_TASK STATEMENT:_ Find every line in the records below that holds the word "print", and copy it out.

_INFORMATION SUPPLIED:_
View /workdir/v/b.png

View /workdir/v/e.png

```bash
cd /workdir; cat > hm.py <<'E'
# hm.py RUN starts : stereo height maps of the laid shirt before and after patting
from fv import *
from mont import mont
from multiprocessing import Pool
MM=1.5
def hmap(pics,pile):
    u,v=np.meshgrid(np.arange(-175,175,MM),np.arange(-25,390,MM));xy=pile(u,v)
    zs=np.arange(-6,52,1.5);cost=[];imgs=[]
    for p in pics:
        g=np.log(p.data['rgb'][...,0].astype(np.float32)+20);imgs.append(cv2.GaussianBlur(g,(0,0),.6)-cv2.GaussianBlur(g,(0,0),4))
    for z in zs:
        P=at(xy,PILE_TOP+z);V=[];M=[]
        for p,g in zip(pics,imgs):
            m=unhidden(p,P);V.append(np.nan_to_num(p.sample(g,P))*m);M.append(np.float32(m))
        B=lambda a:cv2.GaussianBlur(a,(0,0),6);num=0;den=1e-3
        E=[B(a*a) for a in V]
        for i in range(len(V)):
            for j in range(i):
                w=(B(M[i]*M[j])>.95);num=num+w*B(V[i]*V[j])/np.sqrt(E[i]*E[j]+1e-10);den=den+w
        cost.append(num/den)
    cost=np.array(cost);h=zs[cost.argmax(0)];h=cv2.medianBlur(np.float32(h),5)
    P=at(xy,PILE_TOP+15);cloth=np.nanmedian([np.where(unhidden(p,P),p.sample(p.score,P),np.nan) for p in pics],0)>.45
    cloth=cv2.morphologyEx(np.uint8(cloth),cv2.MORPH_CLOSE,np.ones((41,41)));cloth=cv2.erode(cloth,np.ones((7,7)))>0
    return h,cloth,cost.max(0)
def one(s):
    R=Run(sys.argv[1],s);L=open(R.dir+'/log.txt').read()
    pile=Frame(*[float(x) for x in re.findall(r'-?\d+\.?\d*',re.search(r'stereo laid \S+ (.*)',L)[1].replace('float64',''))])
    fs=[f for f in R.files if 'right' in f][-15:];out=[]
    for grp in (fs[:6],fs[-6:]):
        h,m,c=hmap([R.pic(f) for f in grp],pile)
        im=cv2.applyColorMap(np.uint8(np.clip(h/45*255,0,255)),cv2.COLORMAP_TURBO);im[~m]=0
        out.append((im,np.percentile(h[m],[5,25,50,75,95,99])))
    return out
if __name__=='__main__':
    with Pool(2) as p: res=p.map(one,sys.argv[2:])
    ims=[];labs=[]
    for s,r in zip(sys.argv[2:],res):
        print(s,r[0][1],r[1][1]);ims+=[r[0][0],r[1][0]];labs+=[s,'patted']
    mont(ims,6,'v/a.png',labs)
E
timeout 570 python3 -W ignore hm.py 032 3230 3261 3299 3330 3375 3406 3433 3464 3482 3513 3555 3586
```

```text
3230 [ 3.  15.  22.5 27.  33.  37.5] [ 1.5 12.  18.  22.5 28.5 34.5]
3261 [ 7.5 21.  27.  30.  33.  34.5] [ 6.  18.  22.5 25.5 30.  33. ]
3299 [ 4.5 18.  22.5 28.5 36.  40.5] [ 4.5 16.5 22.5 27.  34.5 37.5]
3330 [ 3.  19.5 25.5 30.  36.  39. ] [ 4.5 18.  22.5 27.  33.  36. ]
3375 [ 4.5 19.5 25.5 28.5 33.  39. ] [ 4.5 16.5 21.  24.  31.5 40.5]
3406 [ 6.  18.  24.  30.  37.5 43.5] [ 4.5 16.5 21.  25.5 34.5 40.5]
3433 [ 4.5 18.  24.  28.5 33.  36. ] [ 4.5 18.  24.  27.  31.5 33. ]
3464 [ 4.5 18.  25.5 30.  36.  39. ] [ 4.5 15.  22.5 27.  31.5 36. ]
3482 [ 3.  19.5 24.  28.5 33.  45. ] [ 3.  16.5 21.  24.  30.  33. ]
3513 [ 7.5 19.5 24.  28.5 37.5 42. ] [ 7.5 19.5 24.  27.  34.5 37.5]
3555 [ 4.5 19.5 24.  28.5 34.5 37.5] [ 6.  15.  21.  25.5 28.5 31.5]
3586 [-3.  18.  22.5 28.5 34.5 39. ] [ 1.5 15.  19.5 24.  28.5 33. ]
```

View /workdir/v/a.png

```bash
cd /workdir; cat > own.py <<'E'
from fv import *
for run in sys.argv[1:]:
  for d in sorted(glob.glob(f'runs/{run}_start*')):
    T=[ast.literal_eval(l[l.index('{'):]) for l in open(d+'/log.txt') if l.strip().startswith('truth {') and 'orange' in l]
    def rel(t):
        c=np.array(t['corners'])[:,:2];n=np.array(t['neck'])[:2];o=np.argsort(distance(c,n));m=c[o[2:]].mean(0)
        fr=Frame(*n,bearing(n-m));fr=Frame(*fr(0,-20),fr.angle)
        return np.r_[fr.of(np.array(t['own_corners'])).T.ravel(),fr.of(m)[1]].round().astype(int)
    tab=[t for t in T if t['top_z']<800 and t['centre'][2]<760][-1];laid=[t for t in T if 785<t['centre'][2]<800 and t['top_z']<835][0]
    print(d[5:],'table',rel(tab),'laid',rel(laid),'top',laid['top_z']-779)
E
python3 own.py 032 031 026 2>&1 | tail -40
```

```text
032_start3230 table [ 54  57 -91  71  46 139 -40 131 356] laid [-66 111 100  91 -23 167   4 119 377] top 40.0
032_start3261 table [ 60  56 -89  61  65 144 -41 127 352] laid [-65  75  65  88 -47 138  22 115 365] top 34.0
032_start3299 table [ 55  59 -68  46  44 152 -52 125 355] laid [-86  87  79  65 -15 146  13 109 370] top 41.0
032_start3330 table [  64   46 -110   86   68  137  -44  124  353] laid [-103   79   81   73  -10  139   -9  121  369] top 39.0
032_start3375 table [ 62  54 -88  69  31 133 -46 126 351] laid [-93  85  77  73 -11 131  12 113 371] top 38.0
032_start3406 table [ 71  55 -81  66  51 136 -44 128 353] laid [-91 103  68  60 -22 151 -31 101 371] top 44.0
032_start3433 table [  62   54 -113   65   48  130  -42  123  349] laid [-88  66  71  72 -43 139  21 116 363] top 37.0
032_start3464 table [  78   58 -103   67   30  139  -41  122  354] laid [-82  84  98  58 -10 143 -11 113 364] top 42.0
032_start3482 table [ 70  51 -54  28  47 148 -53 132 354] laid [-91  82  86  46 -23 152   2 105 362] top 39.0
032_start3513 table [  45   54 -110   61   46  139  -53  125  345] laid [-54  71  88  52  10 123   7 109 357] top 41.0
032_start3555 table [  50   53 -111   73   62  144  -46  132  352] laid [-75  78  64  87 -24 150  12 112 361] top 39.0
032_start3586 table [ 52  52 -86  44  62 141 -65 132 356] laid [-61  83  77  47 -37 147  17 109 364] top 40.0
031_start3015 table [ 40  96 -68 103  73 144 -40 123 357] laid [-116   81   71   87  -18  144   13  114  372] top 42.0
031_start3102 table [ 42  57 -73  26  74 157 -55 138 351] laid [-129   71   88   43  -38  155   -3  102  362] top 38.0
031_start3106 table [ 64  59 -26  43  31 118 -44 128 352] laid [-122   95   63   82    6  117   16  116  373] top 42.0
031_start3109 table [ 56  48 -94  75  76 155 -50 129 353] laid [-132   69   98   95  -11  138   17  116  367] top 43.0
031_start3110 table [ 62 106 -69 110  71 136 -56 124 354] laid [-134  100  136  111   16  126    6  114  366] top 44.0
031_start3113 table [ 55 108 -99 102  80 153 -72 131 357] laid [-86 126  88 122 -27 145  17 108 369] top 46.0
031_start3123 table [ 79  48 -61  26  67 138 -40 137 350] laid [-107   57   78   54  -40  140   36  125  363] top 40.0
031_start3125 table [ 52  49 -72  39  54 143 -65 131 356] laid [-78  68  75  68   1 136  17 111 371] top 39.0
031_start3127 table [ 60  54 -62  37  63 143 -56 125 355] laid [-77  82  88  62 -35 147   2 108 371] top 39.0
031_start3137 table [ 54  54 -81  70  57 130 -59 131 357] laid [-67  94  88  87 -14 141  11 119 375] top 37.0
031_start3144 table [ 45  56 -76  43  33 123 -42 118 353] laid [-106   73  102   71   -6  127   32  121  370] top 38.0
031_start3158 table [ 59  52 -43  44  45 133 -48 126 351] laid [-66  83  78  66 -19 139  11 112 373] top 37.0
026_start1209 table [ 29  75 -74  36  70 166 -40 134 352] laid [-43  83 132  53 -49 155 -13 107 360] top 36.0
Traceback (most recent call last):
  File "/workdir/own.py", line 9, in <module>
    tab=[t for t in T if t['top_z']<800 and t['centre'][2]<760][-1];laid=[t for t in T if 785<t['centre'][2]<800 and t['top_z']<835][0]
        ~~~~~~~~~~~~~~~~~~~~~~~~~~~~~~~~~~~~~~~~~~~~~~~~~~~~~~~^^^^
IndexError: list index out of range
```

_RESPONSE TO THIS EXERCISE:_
        print(s,r[0][1],r[1][1]);ims+=[r[0][0],r[1][0]];labs+=[s,'patted']
    print(d[5:],'table',rel(tab),'laid',rel(laid),'top',laid['top_z']-779)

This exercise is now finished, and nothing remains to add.